Dans un rapport critique sur la politique de lutte contre les déserts médicaux, publié lundi, la Cour des comptes suggère "d'explorer" la piste de l'auto-déclaration, déjà mise en place dans plusieurs pays confrontés eux aussi à des pénuries de médecins.
Interrogé mardi matin sur TF1, le ministre délégué à la Santé Frédéric Valletoux a dit vouloir "ouvrir (ce sujet) avec les employeurs". "Il faut, avec les réseaux patronaux, discuter de la faisabilité de cette mesure, qui permettrait de libérer du temps médical", a-t-il déclaré.
Pour les Sages de la rue Cambon, la mesure supposerait l'instauration d'un ou deux jours d'absence qui ne pourraient pas être indemnisés. Actuellement, les trois premiers jours d'arrêt de travail ne sont pas indemnisés par l'assurance maladie, mais sont pris en charge par une majorité des entreprises (61%, selon une étude de la Drees de 2015).
"Nous n'y sommes pas favorables", indique-t-on au Medef. Pour l'organisation patronale, un arrêt maladie "doit rester fondé sur une justification médicale" et "c'est une mauvaise réponse à la question du manque de médecins".
"Ça peut être fait mais pas sans garde-fous", estime pour sa part le vice-président de la confédération des PME (CPME), Eric Chevée. Son organisation souhaite l'instauration de trois jours de carence d'ordre public, c'est-à-dire indemnisables ni par l'assurance maladie, ni par les mutuelles d'entreprise ou l'employeur.
La CPME voudrait aussi instaurer un plafond annuel de sept jours pour les arrêts auto-déclarés et empêcher qu'ils permettent l'acquisition de congés payés. Enfin, la mesure ne devra être que transitoire, le temps que la pénurie de médecins en France soit résorbée.
L'auto-déclaration préparerait "un transfert à l'entreprise du contrôle des arrêts maladie de ses propres salariés", juge le vice-président de l'Association nationale des directeurs des ressources humaines (ANDRH) Benoît Serre. Ce n'est pas le type de lien qu'une entreprise souhaite avoir avec ses salariés, dit-il, y voyant une forme de "relation du soupçon".
"Danger"
La proposition est également rejetée par les syndicats.

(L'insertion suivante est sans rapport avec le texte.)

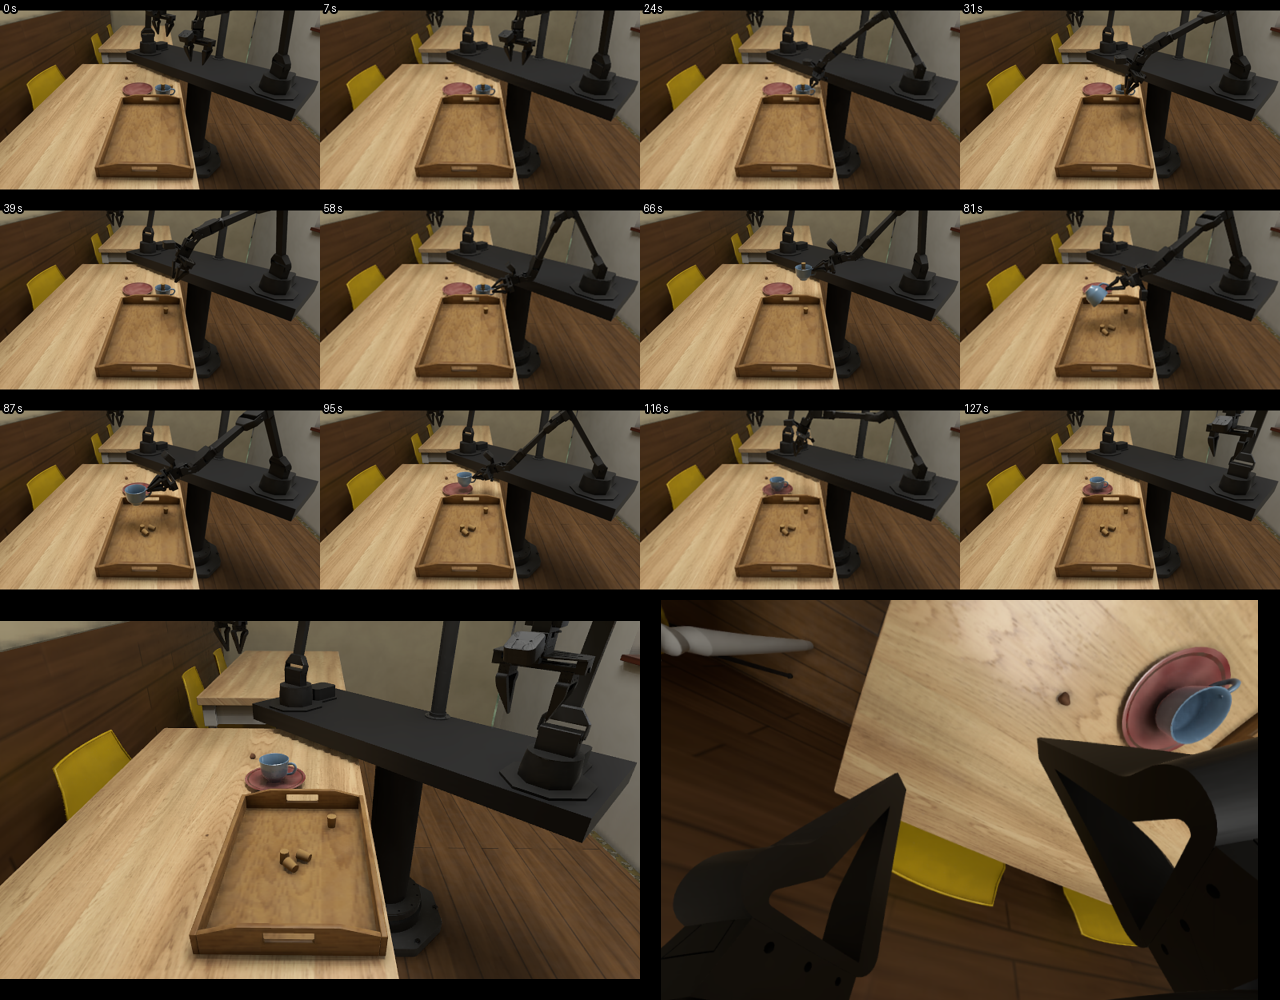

Un arrêt maladie "est un acte médical qui nécessite un échange avec un médecin", qui peut éventuellement "se faire en visio pour pallier les difficultés liées aux déserts médicaux", réagit Isabelle Mercier pour la CFDT. Le premier syndicat s'élèverait "contre toute augmentation du délai de carence, qui est injuste et nuit aux plus fragiles".
Eric Gautron pour FO "redoute que cette +confiance+ accordée au patient par une auto-déclaration soit contrebalancée, voire +échangée+, contre un allongement des jours de carence".
"Cela va accroître la suspicion" contre les salariés en arrêt maladie, redoute de son côté Cyril Chabanier, le président de la CFTC. "Cela peut même conduire à mettre en danger des personnes qui ne verraient pas un médecin, sous-estimant leur état de santé", selon Denis Gravouil de la CGT.
Benoît Serre de l'ANDRH préconise plutôt "l'extension de ceux qui peuvent délivrer les arrêts de travail courts, comme les infirmiers ou les pharmaciens".
La proposition d'auto-déclaration est en revanche plébiscitée par le syndicat de jeunes médecins généralistes Reagjir. "La lutte contre les consultations inutiles pour motif purement administratif est sans aucun doute un levier majeur pour favoriser l'accès aux soins", dit-il, appelant à prendre exemple sur d'autres pays européens.
Au Royaume-Uni, la procédure d'auto-certification pour les arrêts de moins de sept jours, généralisée en 1985, est aujourd'hui "utilisée en routine" via un simple formulaire à remplir, le salarié "pouvant être rémunéré pour ses jours d'absence au-delà de trois jours", observe la Cour des comptes dans son rapport.
Outre le gain de temps médical, le gouvernement cherche des pistes d'économies, pour tenter de maîtriser la forte croissance des dépenses liées aux arrêts maladie, qui pèsent près de 16 milliards d'euros par an.